Parliament Protects Inducements

European lawmakers voted this week to protect the practice under which banks and other financial companies pay inducements to financial advisers for selling their products to retail investors.

They thereby overturned  expectations that they would in effect ban the inducements, which it is argued created a conflict of interest between a financial adviser and his or her customer. The practice is said to give advisers the incentive to sell the products on which they earn the most commission rather than those that best suit investors’ needs.

The economics committee of the European Parliament agreed in a last-minute amendment to financial legislation Wednesday that it would not ban such inducements. Up until the night before the vote, it looked as if the committee would effectively ban the practice by forcing banks pay the commissions to clients, rather than to the advisers.

“This would have been an incentive for financial advisers to recommend products in their clients’ interest and not simply on the basis of securing the highest commission,” said Sven Giegold, a German parliamentarian from the Green Party.

The legislation, called the Markets in Financial Instruments Directive, which was put forward by the European Commission last year, is expected to gain the support of the full parliament next week. Following the vote, the Parliament will then enter negotiations with the commission and the 27 member states before it becomes law.

The Commission, the EU’s executive, had proposed an outright ban against advisers receiving inducements from a financial product provider.

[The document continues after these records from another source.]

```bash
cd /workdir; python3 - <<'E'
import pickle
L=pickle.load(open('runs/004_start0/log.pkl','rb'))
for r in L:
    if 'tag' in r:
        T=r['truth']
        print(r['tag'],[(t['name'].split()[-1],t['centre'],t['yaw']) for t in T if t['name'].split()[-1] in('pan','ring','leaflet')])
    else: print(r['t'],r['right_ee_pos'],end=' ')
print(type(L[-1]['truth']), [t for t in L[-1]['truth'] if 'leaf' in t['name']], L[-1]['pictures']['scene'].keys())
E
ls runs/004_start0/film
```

However, support in Parliament for barring the practice crumbled when the European Socialists and Democrats group backed away. The group put forward an amendment during the vote Wednesday that bankers would only be compelled to disclose the use of commissions. The extent of the expected disclosure is as yet unclear.

However, no politician from the group is willing to attach his name to the amendment, which is being presented as a party-wide initiative. Usually, legislators personally present such last-minute proposals.

Legislators and others familiar with events say the shift in support came because the group is led by politicians from Germany, Luxembourg and France, whose banks heavily rely on paying such inducements–which the the U.K. is already on track to ban.

“This is a dramatic setback for consumers,” said Monique Goyens, director general of The European Consumer Organisation. “Incomprehensibly, [members of the European Parliament] persist in supporting the inadequate system of disclosure of sales inducements which has done nothing to prevent intermediaries pushing their most self-serving products.”